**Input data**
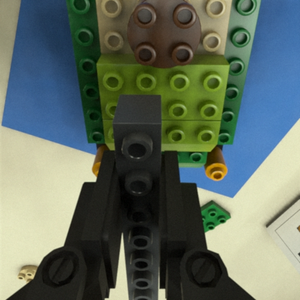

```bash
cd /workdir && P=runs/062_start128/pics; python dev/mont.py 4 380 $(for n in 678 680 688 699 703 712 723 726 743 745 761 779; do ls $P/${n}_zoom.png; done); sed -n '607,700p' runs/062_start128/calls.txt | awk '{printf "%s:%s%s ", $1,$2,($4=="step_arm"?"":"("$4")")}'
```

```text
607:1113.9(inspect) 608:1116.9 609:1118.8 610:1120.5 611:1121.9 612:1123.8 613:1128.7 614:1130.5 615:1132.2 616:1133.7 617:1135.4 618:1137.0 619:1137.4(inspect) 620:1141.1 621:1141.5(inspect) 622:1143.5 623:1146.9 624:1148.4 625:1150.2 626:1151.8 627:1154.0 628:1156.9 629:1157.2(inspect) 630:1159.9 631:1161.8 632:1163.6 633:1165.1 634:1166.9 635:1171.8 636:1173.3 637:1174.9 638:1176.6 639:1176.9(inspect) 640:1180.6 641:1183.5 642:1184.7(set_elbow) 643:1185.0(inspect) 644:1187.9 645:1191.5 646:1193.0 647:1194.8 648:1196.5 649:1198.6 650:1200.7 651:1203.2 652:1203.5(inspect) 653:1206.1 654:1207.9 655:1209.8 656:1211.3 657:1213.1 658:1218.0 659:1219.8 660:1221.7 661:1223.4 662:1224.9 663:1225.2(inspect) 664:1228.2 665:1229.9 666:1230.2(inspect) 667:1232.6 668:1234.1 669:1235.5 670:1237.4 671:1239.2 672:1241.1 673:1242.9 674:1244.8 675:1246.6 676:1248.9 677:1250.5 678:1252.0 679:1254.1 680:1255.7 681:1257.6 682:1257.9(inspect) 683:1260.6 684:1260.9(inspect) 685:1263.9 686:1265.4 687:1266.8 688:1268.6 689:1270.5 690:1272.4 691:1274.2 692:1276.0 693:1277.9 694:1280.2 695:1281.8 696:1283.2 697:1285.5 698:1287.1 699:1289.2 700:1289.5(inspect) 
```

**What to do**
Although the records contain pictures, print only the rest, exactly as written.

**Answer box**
```bash
cd /workdir && P=runs/062_start128/pics; python dev/mont.py 4 380 $(for n in 678 680 688 699 703 712 723 726 743 745 761 779; do ls $P/${n}_zoom.png; done); sed -n '607,700p' runs/062_start128/calls.txt | awk '{printf "%s:%s%s ", $1,$2,($4=="step_arm"?"":"("$4")")}'
```

```text
607:1113.9(inspect) 608:1116.9 609:1118.8 610:1120.5 611:1121.9 612:1123.8 613:1128.7 614:1130.5 615:1132.2 616:1133.7 617:1135.4 618:1137.0 619:1137.4(inspect) 620:1141.1 621:1141.5(inspect) 622:1143.5 623:1146.9 624:1148.4 625:1150.2 626:1151.8 627:1154.0 628:1156.9 629:1157.2(inspect) 630:1159.9 631:1161.8 632:1163.6 633:1165.1 634:1166.9 635:1171.8 636:1173.3 637:1174.9 638:1176.6 639:1176.9(inspect) 640:1180.6 641:1183.5 642:1184.7(set_elbow) 643:1185.0(inspect) 644:1187.9 645:1191.5 646:1193.0 647:1194.8 648:1196.5 649:1198.6 650:1200.7 651:1203.2 652:1203.5(inspect) 653:1206.1 654:1207.9 655:1209.8 656:1211.3 657:1213.1 658:1218.0 659:1219.8 660:1221.7 661:1223.4 662:1224.9 663:1225.2(inspect) 664:1228.2 665:1229.9 666:1230.2(inspect) 667:1232.6 668:1234.1 669:1235.5 670:1237.4 671:1239.2 672:1241.1 673:1242.9 674:1244.8 675:1246.6 676:1248.9 677:1250.5 678:1252.0 679:1254.1 680:1255.7 681:1257.6 682:1257.9(inspect) 683:1260.6 684:1260.9(inspect) 685:1263.9 686:1265.4 687:1266.8 688:1268.6 689:1270.5 690:1272.4 691:1274.2 692:1276.0 693:1277.9 694:1280.2 695:1281.8 696:1283.2 697:1285.5 698:1287.1 699:1289.2 700:1289.5(inspect) 
```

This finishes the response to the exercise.